Dan Kepley

No. 42
- Position: Linebacker

Personal information
- Born: August 24, 1953 (age 72) Albemarle, North Carolina, U.S.
- Listed height: 6 ft 1 in (1.85 m)
- Listed weight: 220 lb (100 kg)

Career information
- College: East Carolina

Career history

Playing
- 1975–1984: Edmonton Eskimos

Coaching
- 1985: Edmonton Eskimos (Def. Assistant)
- 2002–2005: Edmonton Eskimos (Def. Assistant/DL coach)
- 2006–2010: Edmonton Eskimos (LB coach)

Awards and highlights
- 8× Grey Cup champion (1975, 1978–1982, 2003, 2005); 3× CFL's Most Outstanding Defensive Player Award (1977, 1980, 1981); 3× Norm Fieldgate Trophy (1977, 1980, 1981); 3× Dr. Beattie Martin Trophy (1977, 1980, 1981); 5× CFL All-Star (1977–1981); 5× CFL West All-Star (1977–1981); Second-team All-American (1974); Edmonton Eskimos Wall of Honour (1987);
- Canadian Football Hall of Fame (Class of 1996)

= Danny Kepley =

American gridiron football player and coach (born 1953)

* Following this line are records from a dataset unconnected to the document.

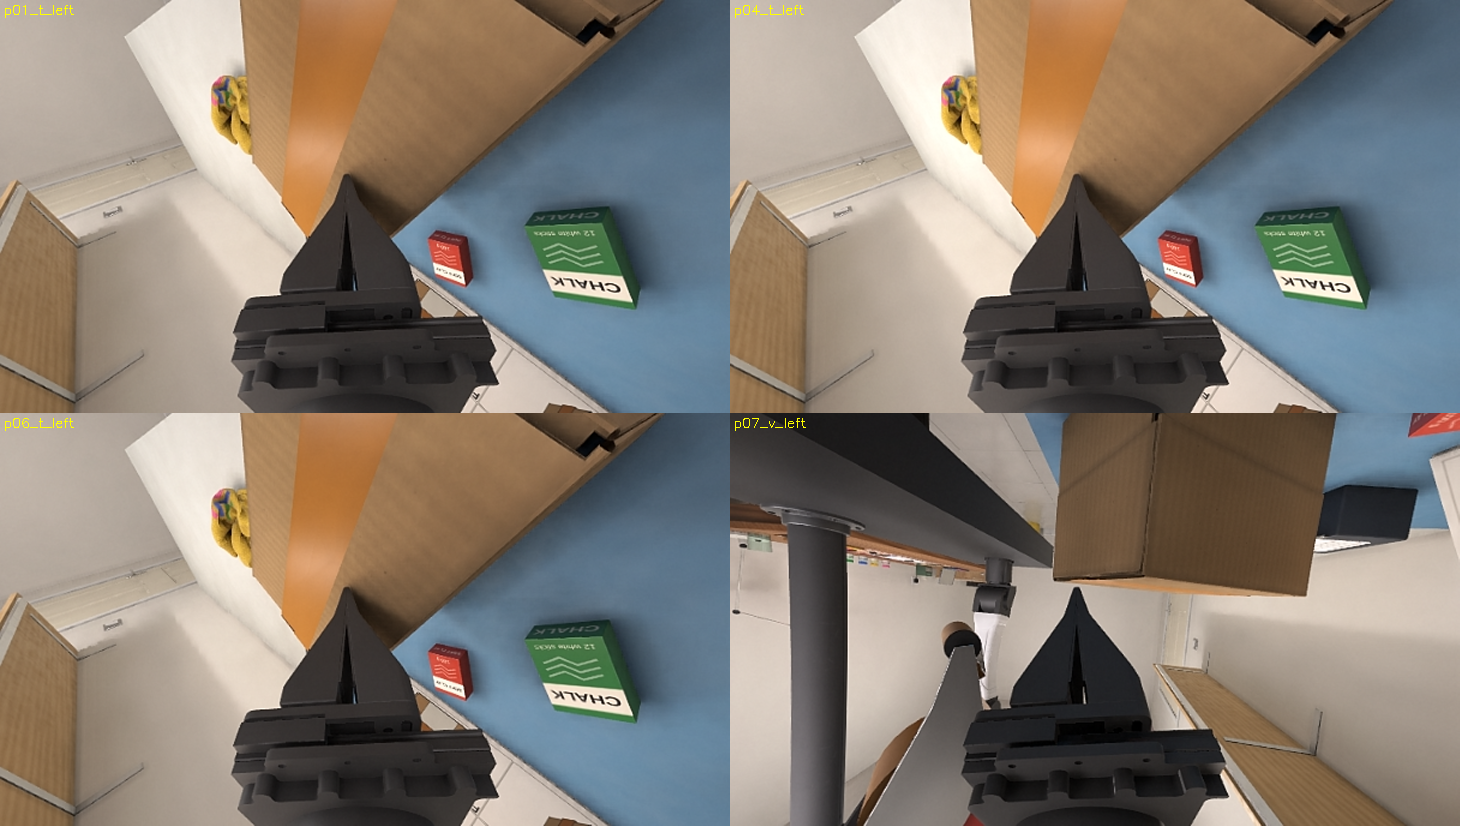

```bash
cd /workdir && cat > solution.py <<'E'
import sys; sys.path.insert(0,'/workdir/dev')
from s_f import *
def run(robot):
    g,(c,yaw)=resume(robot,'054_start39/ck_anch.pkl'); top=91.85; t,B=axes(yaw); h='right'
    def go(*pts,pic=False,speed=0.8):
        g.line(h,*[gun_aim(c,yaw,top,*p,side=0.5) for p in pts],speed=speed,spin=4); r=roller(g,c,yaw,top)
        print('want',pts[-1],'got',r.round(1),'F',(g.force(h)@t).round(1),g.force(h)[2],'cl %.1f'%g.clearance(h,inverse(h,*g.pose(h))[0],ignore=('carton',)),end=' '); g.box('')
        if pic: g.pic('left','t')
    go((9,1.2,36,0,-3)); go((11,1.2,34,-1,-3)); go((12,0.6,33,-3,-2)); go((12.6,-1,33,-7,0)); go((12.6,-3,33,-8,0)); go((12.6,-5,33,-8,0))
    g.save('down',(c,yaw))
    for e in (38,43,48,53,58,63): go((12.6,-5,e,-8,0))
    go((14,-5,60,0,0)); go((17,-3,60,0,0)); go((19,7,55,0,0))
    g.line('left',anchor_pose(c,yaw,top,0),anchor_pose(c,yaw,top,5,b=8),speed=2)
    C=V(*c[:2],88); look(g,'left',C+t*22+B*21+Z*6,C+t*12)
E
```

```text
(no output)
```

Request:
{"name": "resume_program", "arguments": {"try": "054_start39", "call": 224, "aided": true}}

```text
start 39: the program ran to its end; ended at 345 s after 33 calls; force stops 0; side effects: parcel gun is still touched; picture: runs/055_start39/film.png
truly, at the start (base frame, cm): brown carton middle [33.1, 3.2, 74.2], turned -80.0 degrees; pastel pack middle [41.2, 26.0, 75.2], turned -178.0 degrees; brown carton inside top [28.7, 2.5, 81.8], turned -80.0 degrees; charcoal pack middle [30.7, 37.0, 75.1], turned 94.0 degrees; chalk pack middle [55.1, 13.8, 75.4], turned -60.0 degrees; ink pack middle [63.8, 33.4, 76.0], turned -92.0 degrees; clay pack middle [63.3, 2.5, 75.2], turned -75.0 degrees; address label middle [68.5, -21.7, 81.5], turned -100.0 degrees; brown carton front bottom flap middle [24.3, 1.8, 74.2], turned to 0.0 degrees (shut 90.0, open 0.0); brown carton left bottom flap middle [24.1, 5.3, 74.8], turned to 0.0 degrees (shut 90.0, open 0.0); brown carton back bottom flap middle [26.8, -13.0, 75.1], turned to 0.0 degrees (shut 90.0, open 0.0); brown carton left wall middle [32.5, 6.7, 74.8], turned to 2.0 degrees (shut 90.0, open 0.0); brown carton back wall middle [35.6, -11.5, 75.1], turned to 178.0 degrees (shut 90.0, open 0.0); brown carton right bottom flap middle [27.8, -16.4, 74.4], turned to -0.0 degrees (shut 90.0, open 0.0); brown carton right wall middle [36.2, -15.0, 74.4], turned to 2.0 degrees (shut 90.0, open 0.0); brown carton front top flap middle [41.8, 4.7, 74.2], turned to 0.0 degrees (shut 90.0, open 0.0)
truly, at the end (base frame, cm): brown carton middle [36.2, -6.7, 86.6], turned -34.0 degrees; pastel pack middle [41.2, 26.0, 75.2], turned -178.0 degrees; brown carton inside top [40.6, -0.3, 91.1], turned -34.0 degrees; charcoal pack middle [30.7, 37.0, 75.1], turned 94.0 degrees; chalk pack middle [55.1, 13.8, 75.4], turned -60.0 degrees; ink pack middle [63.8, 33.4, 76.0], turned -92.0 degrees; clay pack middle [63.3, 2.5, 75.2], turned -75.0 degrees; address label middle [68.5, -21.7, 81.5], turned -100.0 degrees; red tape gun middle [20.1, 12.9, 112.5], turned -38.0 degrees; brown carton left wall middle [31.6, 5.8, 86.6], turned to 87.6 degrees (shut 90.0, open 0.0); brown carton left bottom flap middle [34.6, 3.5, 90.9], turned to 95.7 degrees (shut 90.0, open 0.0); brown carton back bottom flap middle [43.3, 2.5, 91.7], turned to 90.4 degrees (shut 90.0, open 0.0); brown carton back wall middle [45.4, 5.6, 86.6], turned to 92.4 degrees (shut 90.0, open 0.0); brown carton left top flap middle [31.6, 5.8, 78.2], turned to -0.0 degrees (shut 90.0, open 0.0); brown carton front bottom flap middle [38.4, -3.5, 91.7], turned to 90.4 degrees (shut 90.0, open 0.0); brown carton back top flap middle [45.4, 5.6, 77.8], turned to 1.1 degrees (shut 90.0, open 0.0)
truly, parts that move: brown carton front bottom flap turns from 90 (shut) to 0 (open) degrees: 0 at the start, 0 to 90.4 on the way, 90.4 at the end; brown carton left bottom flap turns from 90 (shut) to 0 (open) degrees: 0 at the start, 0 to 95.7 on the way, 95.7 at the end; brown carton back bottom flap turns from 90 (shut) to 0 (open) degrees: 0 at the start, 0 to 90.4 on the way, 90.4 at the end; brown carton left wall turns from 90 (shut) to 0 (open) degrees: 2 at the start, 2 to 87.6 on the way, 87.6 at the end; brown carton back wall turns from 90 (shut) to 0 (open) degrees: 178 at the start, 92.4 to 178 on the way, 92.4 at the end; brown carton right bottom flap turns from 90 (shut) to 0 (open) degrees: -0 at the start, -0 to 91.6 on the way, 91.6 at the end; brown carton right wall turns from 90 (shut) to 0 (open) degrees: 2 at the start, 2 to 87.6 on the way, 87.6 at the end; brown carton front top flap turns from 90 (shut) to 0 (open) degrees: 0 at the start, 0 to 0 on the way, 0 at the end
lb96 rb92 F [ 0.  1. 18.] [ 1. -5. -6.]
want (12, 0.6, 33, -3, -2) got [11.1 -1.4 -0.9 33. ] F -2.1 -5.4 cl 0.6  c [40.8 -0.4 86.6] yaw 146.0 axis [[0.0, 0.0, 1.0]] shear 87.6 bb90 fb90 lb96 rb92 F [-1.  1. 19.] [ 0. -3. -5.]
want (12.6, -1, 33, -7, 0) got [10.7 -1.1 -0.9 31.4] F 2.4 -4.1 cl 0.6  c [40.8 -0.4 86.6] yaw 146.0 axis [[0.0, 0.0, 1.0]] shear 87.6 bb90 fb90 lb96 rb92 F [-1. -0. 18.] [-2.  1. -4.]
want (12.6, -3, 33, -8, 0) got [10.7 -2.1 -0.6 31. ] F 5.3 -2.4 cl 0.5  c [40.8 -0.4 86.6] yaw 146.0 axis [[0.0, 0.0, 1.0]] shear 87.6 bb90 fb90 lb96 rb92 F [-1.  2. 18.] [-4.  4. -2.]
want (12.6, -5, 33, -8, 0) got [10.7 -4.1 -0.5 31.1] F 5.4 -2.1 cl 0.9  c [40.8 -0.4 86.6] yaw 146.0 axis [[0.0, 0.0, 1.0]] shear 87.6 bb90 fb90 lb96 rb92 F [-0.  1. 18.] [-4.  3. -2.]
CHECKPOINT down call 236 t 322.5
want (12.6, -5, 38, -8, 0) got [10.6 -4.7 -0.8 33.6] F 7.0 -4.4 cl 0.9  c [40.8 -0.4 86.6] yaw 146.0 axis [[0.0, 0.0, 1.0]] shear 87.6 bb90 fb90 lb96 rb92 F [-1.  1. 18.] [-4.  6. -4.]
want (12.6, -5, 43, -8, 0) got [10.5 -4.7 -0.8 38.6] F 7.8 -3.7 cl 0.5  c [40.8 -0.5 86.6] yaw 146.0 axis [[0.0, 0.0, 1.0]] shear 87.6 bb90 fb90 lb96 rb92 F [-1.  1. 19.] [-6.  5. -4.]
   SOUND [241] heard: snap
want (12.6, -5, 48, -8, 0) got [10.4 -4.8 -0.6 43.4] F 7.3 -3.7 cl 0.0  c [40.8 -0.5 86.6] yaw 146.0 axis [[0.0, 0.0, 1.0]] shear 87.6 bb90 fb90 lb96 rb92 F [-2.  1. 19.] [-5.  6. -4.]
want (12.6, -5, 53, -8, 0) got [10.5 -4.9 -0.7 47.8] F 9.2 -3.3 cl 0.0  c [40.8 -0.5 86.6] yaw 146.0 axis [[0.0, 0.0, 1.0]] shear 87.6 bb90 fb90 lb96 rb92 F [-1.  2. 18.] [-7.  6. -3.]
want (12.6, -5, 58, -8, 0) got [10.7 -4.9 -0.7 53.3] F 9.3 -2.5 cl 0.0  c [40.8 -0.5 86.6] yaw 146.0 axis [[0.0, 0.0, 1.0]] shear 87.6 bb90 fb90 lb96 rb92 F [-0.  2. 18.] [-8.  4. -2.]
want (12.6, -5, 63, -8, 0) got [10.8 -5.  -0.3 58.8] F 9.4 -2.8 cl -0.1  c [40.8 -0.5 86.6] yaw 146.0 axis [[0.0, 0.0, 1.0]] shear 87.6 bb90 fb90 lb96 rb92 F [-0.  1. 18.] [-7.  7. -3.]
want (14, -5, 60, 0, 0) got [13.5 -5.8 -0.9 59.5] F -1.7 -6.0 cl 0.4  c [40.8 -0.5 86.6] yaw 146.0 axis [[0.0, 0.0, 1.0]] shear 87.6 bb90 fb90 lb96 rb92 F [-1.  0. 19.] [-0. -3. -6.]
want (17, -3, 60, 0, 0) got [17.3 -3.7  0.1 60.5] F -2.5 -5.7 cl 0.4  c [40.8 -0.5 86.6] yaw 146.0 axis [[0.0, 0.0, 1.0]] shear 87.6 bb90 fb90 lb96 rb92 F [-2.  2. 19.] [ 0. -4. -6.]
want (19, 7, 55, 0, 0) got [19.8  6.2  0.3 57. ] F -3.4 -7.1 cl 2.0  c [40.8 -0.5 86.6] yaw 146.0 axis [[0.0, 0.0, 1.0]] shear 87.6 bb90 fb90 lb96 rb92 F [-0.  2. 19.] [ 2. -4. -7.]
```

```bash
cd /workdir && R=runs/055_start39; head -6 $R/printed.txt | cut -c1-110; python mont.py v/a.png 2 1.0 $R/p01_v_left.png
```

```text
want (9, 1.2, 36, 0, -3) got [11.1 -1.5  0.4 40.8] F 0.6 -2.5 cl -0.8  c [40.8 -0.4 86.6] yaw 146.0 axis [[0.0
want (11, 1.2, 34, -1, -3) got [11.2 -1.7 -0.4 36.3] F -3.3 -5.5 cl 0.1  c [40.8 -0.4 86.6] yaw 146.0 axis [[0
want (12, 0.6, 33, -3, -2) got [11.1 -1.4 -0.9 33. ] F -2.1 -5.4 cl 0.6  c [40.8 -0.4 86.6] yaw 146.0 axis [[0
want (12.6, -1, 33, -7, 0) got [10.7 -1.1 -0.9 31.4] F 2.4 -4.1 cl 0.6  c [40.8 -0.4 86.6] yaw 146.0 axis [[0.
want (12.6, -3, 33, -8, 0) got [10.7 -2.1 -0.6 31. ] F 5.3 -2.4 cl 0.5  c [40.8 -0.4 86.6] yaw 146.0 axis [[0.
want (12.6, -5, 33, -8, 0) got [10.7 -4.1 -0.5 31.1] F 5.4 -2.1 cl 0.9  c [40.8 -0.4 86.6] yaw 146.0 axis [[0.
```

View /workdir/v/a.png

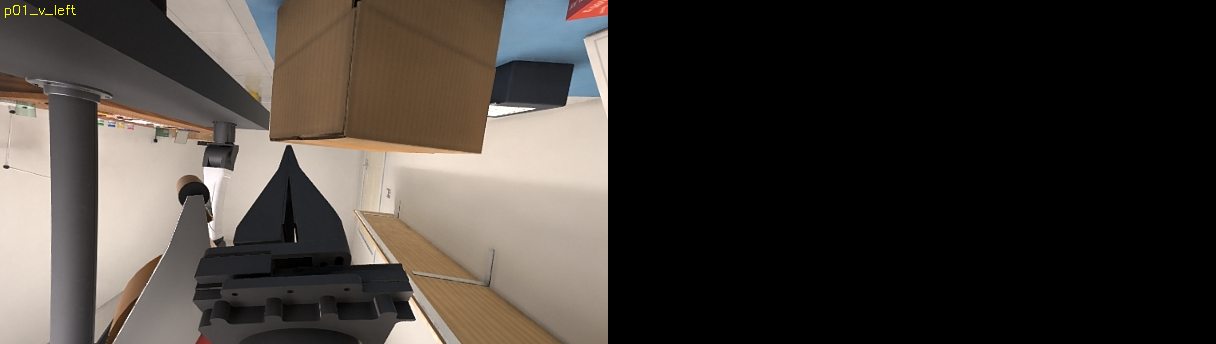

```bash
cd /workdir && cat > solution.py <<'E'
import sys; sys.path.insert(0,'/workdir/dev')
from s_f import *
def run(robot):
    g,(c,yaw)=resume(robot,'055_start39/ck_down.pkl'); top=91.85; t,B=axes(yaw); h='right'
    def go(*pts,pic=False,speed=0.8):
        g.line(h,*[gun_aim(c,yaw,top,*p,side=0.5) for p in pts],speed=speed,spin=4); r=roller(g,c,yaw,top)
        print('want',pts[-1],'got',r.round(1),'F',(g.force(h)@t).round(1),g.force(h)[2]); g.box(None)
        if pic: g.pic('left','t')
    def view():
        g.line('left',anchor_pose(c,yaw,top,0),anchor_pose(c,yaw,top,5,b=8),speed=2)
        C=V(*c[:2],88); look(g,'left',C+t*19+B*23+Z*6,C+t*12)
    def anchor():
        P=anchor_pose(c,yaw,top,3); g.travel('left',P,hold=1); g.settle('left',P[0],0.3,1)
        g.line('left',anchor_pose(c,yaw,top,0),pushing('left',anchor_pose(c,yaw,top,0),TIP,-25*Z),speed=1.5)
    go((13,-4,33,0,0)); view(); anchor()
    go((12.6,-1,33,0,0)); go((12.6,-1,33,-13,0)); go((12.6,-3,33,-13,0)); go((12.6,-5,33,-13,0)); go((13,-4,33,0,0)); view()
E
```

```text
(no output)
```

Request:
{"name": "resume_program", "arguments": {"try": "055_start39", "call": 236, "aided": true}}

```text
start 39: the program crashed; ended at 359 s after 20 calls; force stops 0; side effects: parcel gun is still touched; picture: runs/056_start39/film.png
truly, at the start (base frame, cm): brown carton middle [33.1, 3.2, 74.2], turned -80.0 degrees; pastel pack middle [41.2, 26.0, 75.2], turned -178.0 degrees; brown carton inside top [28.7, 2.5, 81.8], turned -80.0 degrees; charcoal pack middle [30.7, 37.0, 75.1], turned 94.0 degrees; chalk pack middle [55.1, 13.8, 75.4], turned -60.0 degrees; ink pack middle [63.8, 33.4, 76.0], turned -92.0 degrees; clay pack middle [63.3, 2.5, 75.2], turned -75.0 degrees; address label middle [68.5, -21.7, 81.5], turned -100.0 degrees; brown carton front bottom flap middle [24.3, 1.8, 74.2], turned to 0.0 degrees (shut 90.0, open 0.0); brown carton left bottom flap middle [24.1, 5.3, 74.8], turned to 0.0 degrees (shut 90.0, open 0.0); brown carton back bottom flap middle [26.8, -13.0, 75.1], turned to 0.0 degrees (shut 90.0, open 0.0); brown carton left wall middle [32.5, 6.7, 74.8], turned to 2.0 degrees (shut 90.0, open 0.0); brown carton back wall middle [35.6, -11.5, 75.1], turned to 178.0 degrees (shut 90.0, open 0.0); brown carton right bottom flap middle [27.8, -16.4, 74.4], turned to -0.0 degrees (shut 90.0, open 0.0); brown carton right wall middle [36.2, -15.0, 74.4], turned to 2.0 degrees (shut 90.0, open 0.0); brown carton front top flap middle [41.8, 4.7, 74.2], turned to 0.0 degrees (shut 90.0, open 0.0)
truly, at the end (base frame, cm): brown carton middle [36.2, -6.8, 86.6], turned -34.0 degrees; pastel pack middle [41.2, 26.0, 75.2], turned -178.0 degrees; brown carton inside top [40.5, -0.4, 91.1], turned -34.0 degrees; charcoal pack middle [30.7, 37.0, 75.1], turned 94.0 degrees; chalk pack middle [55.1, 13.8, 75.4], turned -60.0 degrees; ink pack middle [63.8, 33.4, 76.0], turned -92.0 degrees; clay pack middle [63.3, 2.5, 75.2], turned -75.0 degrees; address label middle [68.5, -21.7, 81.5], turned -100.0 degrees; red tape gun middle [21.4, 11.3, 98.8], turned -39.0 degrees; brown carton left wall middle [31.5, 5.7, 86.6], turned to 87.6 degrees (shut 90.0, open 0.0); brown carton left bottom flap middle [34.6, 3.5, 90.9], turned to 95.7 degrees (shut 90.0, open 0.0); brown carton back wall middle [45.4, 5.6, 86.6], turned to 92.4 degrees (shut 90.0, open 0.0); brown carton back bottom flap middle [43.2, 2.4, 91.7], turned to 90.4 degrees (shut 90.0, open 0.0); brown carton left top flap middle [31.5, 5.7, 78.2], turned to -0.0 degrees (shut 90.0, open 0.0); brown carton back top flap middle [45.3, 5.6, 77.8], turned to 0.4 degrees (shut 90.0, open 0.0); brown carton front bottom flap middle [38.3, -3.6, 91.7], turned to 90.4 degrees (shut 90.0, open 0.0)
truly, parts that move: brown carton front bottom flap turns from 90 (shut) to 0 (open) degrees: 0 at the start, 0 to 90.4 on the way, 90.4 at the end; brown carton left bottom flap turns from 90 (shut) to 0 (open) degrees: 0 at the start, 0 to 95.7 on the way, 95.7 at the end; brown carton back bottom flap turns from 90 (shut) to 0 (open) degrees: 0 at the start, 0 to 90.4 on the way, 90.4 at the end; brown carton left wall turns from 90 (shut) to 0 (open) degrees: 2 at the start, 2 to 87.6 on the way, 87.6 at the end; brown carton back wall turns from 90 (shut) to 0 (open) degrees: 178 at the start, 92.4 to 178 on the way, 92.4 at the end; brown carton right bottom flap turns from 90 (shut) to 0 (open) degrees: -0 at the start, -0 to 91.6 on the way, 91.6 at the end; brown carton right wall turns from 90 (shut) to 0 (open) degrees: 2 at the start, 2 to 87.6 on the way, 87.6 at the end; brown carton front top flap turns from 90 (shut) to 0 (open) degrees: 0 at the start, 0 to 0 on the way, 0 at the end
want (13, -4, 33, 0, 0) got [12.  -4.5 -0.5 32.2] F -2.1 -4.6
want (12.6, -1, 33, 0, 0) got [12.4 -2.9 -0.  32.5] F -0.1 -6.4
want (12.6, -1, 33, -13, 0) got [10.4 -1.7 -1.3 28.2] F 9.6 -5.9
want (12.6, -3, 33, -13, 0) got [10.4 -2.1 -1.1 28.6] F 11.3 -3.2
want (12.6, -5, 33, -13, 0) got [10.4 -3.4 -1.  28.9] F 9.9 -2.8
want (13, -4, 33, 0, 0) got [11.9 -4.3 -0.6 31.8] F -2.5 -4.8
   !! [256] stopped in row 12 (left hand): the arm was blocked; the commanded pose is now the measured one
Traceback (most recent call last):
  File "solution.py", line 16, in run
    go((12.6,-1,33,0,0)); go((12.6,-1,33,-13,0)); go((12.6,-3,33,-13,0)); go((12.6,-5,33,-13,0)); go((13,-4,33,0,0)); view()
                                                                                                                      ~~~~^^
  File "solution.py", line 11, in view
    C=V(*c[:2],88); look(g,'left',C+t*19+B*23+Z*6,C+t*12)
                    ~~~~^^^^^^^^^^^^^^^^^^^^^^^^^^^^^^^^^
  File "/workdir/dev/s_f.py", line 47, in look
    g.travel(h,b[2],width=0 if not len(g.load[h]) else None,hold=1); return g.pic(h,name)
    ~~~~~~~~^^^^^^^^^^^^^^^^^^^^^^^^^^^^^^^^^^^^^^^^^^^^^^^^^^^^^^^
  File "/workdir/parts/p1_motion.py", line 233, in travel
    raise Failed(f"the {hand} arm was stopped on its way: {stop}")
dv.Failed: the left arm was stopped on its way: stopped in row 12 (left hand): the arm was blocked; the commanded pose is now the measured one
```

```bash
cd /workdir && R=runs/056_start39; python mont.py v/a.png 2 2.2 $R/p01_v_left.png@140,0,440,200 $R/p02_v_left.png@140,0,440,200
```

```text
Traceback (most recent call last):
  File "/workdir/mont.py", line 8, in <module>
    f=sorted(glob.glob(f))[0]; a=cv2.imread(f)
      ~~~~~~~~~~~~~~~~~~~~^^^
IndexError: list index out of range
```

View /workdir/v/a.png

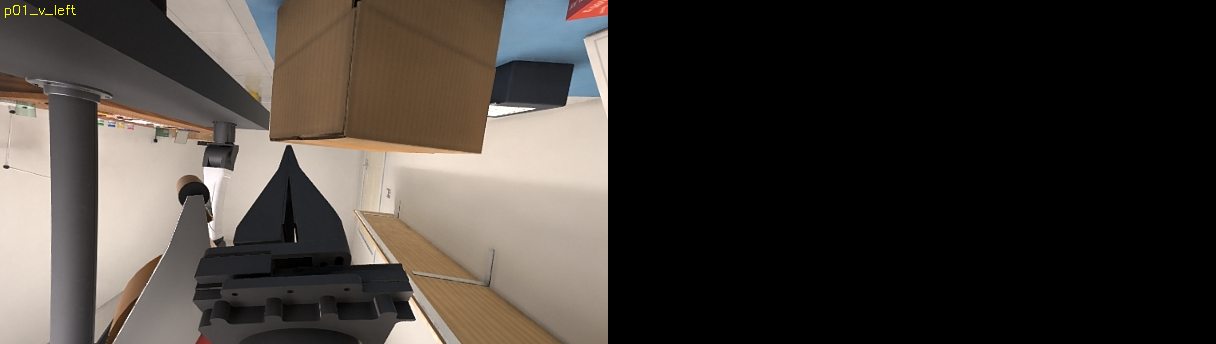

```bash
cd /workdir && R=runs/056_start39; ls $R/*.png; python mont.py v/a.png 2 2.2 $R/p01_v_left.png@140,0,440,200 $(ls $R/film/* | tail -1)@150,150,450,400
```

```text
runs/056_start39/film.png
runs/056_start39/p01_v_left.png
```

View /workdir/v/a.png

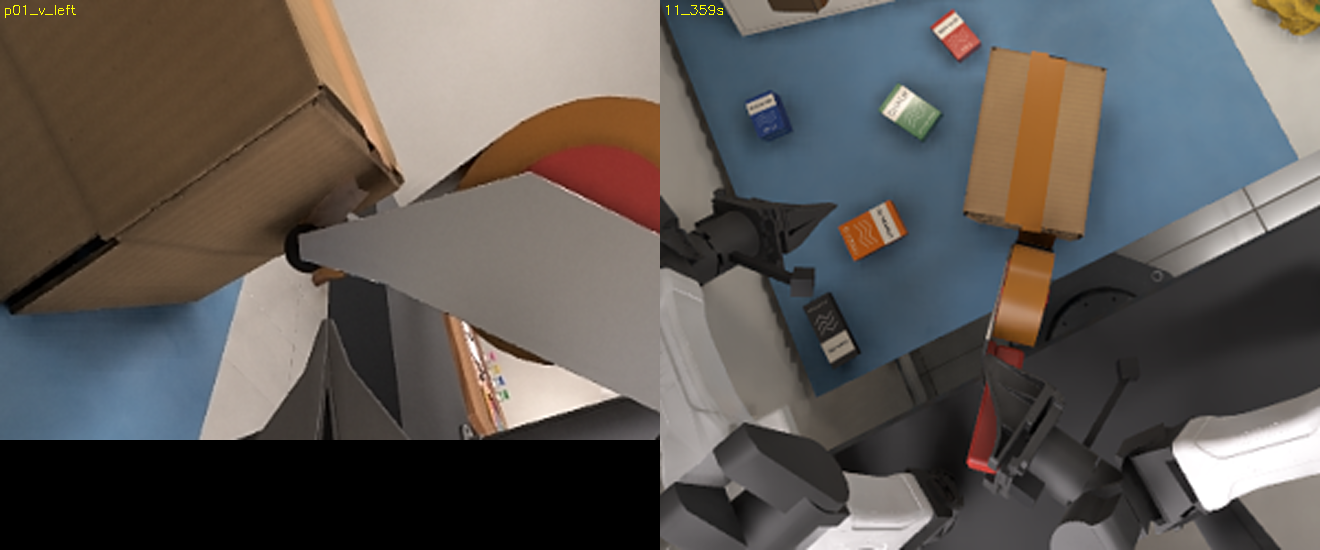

Daniel Kepley (born August 24, 1953) is a former star linebacker for the Edmonton Eskimos of the Canadian Football League (CFL).

Kepley played college football at East Carolina University. He tried out with the NFL's Dallas Cowboys before starting a 10-year career with the Eskimos from 1975 to 1984.

He was an intense player and hard tackler. Teamed with fellow linebackers Dale Potter and Tom Towns for 8 seasons, this trio formed the backbone of a defence that played in 7 Grey Cup games, winning six championships. Kepley won 3 CFL's Most Outstanding Defensive Player Awards and was an All Star 5 times.

Following retirement, Kepley spent the 1985 season as an assistant coach with the Eskimos. He began a real estate career, worked as a football analyst on both radio (CFRN) and television (CBC, ESPN), and from 2002 to 2010 was an assistant coach with the Eskimos. Kepley has struggled with alcoholism and in 2000 spent time in jail for impaired driving, his fifth such offence.

Kepley was inducted into the Canadian Football Hall of Fame in 1996, and in 2006 was named one of the CFL's Top 50 players (#11) of the league's modern era by Canadian sports network The Sports Network/TSN.